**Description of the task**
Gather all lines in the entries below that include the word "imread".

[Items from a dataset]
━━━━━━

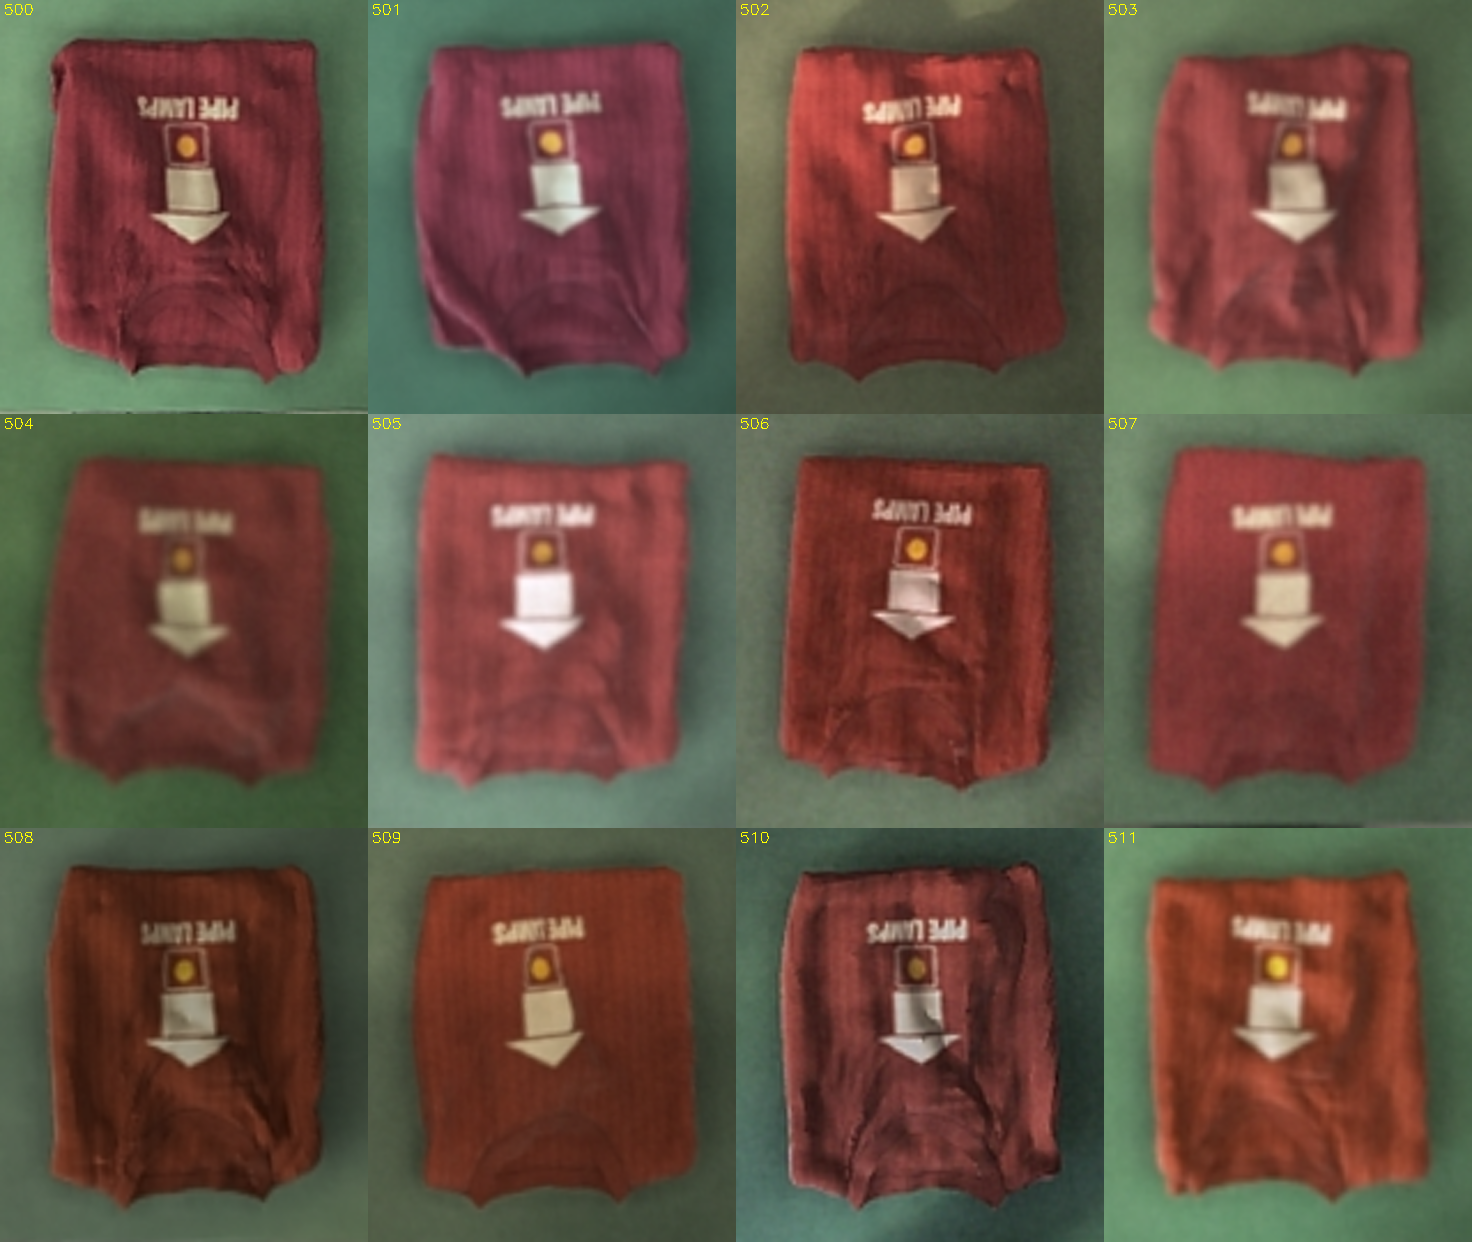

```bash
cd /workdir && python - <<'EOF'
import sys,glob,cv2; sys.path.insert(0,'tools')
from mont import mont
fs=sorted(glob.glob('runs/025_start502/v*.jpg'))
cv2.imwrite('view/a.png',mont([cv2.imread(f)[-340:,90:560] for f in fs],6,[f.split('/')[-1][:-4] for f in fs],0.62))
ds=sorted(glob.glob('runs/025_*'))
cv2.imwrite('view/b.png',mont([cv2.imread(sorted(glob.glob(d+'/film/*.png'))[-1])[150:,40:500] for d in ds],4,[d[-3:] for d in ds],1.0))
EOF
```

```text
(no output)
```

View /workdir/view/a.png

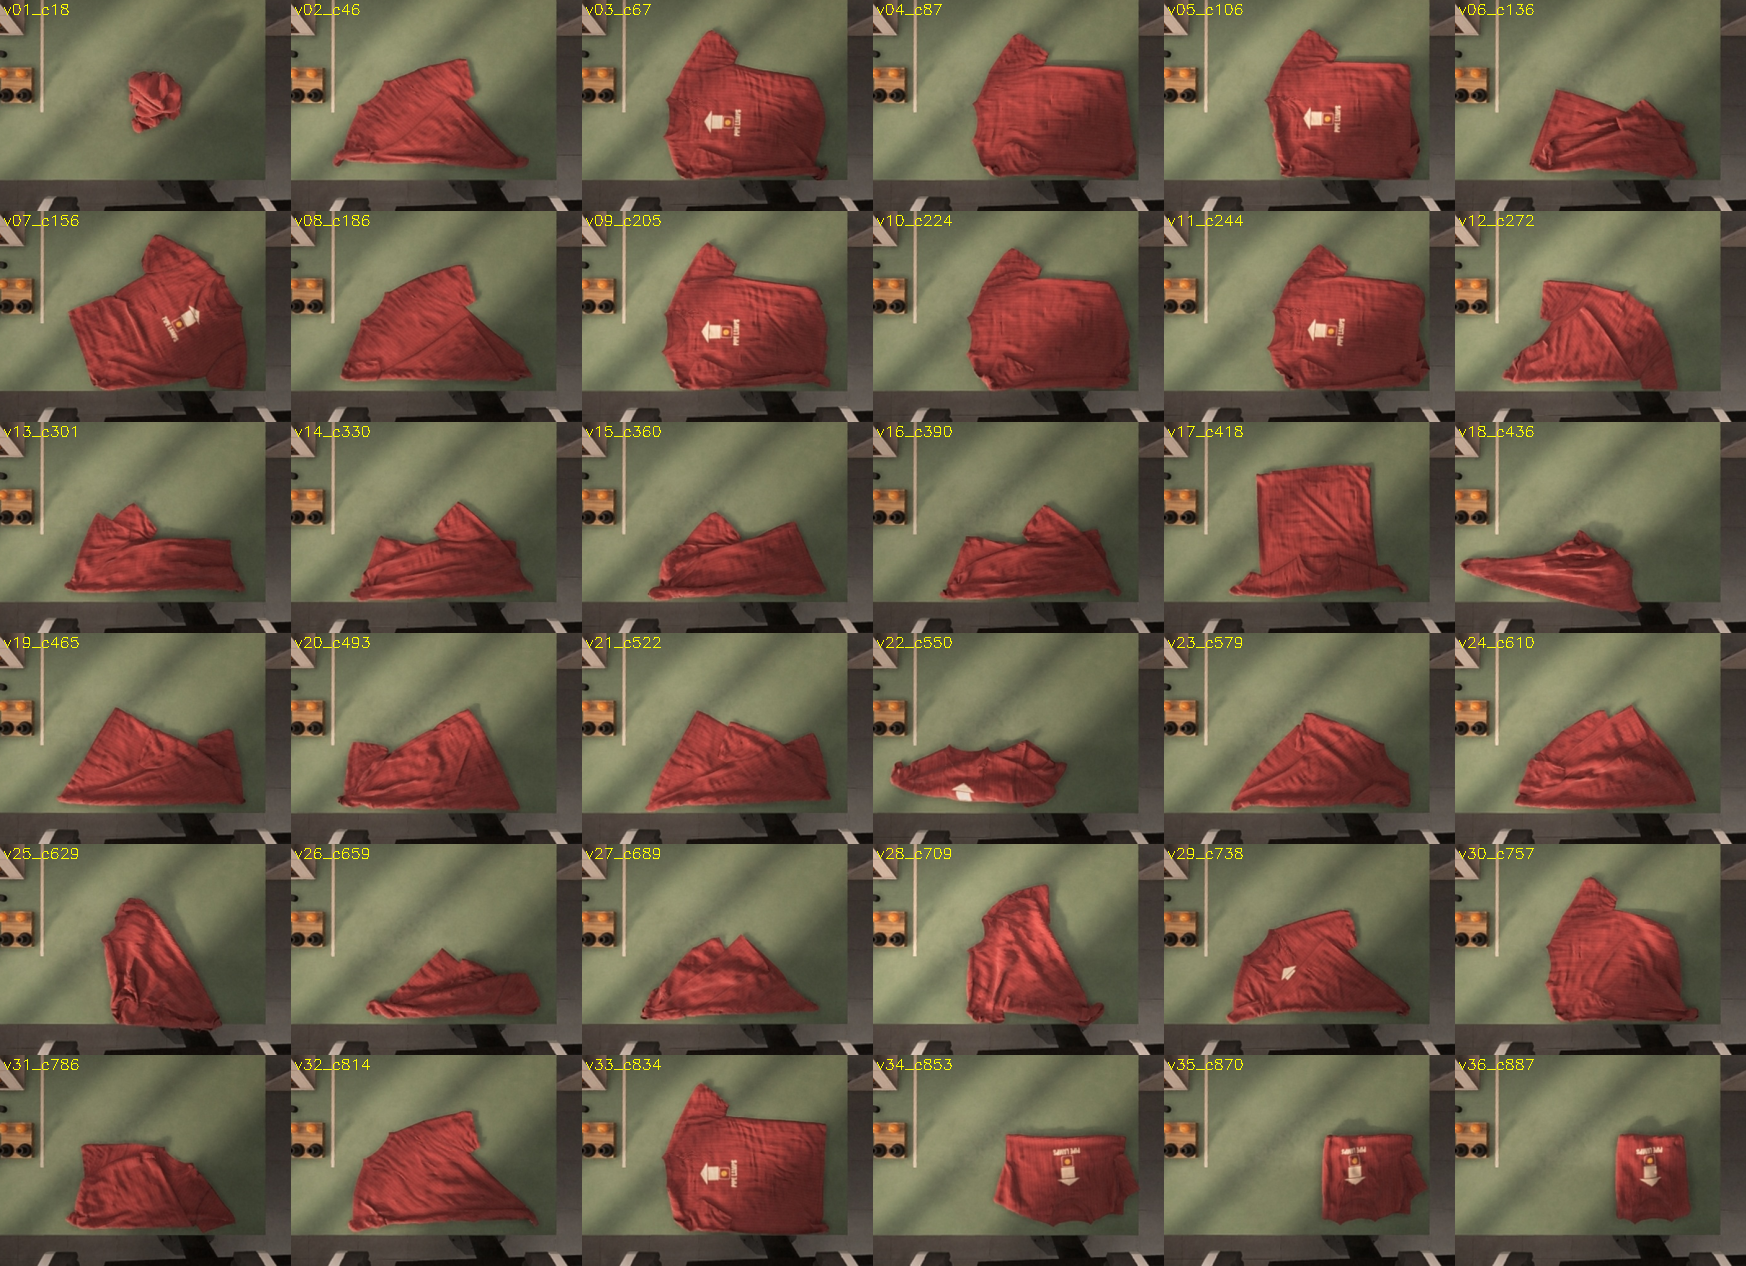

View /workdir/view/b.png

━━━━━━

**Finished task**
cv2.imwrite('view/a.png',mont([cv2.imread(f)[-340:,90:560] for f in fs],6,[f.split('/')[-1][:-4] for f in fs],0.62))
cv2.imwrite('view/b.png',mont([cv2.imread(sorted(glob.glob(d+'/film/*.png'))[-1])[150:,40:500] for d in ds],4,[d[-3:] for d in ds],1.0))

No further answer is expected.